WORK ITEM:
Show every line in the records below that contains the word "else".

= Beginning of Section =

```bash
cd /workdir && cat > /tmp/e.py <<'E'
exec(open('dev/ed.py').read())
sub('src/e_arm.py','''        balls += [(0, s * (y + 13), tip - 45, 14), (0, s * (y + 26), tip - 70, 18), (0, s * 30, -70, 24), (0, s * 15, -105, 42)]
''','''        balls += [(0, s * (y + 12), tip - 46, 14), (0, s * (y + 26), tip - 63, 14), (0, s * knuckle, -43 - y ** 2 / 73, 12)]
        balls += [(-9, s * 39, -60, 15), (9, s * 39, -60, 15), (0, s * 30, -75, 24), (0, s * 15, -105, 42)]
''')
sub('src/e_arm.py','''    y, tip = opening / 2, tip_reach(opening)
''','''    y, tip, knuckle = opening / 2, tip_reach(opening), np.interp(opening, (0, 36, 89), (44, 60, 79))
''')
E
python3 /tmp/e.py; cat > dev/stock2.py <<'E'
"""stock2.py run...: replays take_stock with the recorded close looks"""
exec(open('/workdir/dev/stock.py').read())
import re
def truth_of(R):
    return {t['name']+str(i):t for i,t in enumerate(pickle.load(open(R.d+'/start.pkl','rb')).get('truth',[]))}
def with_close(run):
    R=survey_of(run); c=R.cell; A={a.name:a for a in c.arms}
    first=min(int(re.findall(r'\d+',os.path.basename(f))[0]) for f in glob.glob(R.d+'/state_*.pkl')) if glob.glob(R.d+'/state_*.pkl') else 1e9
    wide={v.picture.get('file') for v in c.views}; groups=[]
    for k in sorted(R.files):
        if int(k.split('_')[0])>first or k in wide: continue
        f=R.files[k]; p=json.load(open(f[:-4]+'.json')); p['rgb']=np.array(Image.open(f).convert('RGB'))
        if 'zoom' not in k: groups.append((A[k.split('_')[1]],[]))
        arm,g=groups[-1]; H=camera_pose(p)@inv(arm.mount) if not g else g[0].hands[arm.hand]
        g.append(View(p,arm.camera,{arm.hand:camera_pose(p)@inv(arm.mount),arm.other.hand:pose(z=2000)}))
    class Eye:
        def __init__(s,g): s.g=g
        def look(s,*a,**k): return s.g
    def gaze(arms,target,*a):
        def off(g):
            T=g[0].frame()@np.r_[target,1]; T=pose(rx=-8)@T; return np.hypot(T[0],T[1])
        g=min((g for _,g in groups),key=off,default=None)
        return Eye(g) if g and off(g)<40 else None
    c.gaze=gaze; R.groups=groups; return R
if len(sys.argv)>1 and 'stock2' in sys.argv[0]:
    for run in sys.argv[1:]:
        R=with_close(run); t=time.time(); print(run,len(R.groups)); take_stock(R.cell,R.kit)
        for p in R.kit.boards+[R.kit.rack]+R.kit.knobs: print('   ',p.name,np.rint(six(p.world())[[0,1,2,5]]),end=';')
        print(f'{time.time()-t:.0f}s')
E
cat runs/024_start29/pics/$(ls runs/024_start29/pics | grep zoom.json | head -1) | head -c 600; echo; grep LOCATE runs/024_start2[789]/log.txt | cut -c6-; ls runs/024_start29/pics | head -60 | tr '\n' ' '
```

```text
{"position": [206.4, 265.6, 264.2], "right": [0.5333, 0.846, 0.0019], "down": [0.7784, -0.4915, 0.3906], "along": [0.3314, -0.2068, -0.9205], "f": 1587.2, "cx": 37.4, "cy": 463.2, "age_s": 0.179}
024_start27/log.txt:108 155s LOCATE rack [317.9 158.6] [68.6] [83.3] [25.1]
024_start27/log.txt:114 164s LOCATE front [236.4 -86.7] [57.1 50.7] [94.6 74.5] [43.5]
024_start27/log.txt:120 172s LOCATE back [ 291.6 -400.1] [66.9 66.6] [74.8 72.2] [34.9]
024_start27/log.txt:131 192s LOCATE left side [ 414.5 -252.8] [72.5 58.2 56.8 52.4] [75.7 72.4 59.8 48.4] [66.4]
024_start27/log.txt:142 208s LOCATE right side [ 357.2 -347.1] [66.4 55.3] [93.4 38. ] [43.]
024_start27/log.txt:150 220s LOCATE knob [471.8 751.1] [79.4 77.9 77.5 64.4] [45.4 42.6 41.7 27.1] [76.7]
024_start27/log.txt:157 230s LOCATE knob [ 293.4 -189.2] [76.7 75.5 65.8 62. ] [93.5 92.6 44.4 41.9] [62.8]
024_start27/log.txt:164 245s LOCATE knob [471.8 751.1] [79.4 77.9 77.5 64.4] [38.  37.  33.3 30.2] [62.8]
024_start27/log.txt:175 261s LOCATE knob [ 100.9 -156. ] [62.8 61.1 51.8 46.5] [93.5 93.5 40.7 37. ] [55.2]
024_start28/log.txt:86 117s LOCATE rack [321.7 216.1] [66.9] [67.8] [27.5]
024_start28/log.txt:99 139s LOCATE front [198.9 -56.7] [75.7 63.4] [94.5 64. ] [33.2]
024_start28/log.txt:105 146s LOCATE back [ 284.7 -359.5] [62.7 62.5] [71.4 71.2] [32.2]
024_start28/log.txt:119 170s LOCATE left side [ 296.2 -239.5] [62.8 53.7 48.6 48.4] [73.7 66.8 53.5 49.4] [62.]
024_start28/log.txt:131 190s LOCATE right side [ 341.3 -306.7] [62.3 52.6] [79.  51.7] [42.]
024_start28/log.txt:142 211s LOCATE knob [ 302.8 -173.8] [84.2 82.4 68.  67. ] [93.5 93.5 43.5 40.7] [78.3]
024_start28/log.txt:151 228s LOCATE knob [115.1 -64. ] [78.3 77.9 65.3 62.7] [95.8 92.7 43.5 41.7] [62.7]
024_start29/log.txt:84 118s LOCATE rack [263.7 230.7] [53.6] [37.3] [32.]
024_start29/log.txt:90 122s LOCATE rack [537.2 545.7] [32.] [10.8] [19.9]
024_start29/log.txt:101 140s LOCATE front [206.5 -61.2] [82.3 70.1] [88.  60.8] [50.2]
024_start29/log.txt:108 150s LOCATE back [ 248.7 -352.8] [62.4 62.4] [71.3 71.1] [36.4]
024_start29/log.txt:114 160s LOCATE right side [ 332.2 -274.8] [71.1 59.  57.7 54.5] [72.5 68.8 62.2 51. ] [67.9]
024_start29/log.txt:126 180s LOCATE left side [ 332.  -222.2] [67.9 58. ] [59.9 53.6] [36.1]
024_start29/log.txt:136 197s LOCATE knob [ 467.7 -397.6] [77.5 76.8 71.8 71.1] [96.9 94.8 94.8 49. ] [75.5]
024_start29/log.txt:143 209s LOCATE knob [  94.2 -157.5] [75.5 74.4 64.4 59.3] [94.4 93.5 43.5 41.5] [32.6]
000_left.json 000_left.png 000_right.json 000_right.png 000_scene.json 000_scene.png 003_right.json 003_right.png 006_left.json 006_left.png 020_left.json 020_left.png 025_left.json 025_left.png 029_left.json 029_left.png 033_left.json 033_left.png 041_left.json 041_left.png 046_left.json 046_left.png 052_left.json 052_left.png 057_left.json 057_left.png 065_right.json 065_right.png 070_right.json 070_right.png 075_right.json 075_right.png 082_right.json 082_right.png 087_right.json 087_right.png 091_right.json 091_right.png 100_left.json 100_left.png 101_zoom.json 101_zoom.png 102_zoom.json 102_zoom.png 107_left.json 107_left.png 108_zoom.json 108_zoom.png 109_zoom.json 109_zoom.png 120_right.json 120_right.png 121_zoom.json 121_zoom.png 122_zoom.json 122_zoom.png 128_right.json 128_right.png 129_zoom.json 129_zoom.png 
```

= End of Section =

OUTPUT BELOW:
    first=min(int(re.findall(r'\d+',os.path.basename(f))[0]) for f in glob.glob(R.d+'/state_*.pkl')) if glob.glob(R.d+'/state_*.pkl') else 1e9
        arm,g=groups[-1]; H=camera_pose(p)@inv(arm.mount) if not g else g[0].hands[arm.hand]
        return Eye(g) if g and off(g)<40 else None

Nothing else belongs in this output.